The national introduction of indiscriminate mandatory income management
Fundamental issues of principle
The proposed extension of non-discriminate mandatory income
management to classes of income support recipients across the country
represents a major shift in social security policy. In my view and in the view
of the vast majority of social service providers who gave evidence to the
committee, [26] this
represents a fundamental shift in values which goes to the very heart of the
concept of social security as an entitlement designed to reduce poverty by
delivering an adequate income and assistance to find work. In doing so it
violates the principle of inalienability of the social security safety net
which has been the cornerstone of modern welfare law.
For instance, Australian Council of Social Services (ACOSS)
asserts that:
"The primary and proper role of the social security
system is to reduce poverty by providing adequate payments and supporting
people into work. Appropriate activity requirements to assist people into
employment are consistent with this objective. Compulsory income management
which does not increase payment levels and removes individual autonomy does not
further this objective. Rather, it locks people into long-term dependence on
others to make financial decisions for them without enabling them to manage
their finances independently."[27]
Catholic Social Services Australia (CSSA) also agrees that:
"Adequate income support is an entitlement. It should
not be a tool for governments or public sector managers to grant, withhold or
modify in an effort to achieve ‘outcomes’. Increasingly, it seems policy makers
regard the right to income support as itself a cause of disadvantage and as an
impediment to the efficient and effective pursuit of policy goals.[28]
Anglicare Australia points to the principles of social
inclusion articulated by the Social Inclusion Board including the aspirations
of "...reducing disadvantage, increasing participation and matching greater
voice with greater responsibility" and the approaches of "...
building on individual and community strengths, building partnerships with key
stakeholders, and developing tailored and joined up services" concluding
that "the blanket approach to income management that this legislation
pursues is not consistent with these approaches."[29]
The National Welfare Rights Network argues that the proposed
legislation breaches well established principles of the inalienability of
Social Security and Family Assistance law, saying that:
"Section 60 of the Social Security (Administration) Act
1999 provides principal protection of a person’s legal right to receive a Social
Security payment where they are qualified and entitled to the payment.
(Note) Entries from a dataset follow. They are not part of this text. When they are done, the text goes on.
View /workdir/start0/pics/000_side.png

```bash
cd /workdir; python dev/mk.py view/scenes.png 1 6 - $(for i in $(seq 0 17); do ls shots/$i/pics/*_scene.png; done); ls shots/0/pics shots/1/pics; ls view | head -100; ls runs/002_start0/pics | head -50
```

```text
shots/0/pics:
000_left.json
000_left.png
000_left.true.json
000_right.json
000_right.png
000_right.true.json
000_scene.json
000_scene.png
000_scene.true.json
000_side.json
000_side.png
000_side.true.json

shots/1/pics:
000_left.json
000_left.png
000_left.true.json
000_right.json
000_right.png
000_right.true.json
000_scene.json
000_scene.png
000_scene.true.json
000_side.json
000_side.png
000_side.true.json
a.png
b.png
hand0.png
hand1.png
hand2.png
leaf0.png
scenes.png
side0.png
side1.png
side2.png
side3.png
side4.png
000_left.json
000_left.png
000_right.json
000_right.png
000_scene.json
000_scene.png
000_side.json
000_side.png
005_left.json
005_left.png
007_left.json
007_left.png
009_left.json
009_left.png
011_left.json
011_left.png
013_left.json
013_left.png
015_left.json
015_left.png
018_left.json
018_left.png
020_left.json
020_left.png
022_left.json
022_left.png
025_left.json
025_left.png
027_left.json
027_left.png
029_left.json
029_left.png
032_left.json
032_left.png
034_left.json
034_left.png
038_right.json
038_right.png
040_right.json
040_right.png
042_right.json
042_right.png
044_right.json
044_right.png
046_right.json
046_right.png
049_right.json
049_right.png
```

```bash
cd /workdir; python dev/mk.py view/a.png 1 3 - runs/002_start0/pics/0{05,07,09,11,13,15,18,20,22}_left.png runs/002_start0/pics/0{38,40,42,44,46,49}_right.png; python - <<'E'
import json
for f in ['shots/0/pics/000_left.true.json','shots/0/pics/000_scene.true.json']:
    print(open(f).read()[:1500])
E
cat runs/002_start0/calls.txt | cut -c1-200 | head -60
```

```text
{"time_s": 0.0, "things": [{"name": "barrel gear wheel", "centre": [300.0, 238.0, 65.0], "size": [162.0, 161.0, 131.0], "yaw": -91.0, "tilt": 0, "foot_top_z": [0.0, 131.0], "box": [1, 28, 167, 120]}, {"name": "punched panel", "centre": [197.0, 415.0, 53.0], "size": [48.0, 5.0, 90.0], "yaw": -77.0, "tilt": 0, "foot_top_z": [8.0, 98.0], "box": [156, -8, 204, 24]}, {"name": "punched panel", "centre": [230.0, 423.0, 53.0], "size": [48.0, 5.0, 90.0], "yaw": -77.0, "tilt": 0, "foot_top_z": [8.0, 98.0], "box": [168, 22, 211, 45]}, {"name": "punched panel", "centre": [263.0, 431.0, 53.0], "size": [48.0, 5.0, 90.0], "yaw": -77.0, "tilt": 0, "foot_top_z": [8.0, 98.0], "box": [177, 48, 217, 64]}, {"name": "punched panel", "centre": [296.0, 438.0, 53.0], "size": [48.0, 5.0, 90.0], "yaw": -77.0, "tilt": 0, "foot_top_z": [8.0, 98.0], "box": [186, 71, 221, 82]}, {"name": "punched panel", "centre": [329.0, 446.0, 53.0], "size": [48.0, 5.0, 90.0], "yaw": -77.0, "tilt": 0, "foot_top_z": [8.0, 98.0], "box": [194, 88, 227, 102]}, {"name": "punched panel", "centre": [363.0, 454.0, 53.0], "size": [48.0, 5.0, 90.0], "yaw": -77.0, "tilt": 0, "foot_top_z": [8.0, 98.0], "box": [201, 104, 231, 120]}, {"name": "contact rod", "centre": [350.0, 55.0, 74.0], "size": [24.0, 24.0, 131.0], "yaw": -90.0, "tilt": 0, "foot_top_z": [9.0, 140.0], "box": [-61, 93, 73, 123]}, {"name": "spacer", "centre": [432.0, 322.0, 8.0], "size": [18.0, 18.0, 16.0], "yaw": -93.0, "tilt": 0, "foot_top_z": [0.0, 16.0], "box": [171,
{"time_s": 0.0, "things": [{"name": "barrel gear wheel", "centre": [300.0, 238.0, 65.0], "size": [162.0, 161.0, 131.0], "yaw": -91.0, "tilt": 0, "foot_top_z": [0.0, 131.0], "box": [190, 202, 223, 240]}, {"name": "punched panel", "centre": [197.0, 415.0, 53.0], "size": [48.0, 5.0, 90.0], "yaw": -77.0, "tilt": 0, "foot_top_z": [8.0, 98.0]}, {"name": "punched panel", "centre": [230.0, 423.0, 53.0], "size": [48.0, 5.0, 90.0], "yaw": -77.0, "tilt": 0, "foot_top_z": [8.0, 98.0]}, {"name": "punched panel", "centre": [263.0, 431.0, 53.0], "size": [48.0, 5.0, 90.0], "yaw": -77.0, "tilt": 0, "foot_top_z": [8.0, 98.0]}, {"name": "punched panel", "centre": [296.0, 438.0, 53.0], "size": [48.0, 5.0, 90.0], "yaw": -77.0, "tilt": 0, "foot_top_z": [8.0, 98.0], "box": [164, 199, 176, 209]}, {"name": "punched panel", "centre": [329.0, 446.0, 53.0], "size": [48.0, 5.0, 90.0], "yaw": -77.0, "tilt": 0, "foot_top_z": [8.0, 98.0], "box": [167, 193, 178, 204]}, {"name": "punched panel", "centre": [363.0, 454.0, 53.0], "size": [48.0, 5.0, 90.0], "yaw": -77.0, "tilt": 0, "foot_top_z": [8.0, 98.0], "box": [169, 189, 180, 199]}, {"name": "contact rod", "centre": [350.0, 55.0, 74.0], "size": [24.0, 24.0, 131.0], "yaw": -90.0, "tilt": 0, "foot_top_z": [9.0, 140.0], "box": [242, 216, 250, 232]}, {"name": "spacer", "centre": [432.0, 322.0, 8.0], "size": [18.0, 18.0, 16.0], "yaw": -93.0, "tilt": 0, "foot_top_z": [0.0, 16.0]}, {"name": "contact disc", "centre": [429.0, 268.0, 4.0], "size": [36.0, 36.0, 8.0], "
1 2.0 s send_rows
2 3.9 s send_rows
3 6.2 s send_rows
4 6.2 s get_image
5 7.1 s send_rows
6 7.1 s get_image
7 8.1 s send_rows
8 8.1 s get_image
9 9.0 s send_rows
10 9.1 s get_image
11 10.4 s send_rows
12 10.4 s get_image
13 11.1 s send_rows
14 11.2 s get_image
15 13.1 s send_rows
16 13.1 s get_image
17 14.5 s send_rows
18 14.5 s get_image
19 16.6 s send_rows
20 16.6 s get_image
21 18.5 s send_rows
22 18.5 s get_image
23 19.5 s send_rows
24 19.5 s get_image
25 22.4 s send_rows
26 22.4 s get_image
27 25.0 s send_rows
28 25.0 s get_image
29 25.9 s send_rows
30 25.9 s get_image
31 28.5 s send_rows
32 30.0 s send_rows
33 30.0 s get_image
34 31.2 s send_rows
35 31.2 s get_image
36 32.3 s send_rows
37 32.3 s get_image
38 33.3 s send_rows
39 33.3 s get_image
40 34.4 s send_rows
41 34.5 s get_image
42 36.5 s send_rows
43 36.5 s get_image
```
Inalienability enshrines the person’s legal right to the payment, as it cannot
be given to someone else. The principle gives legal force to the intention that
the payments are designed to provide income support."[30]
The Australian Council of Trade Unions (ACTU) Indigenous
Committee indicated that the recent ACTU Congress expressed concern about the
violation of the inalienability of social security payments, indicating that
the ACTU Congress Policy 2009 - Aboriginal and Torres Strait Islander Policy
states:
"Congress believes that income management provision
under the NTER and the further national roll out of income management in other
Aboriginal and Torres Strait Islander communities are contrary to well
established social security principles under Australian legislation. Under the Social
Security (Administration) Act 1999 social security payments and the right to
appeal decisions, pertaining to the provision of an individual’s social security,
are absolutely inalienable and this inalienability applies to all forms of
entitlements. Congress believes that the nature of the income management
reforms, which target specified geographical locations, mostly populated by
Aboriginal and Torres Strait Islander peoples, are inherently discriminatory
and calls on the government to cease this arbitrary legislation."[31]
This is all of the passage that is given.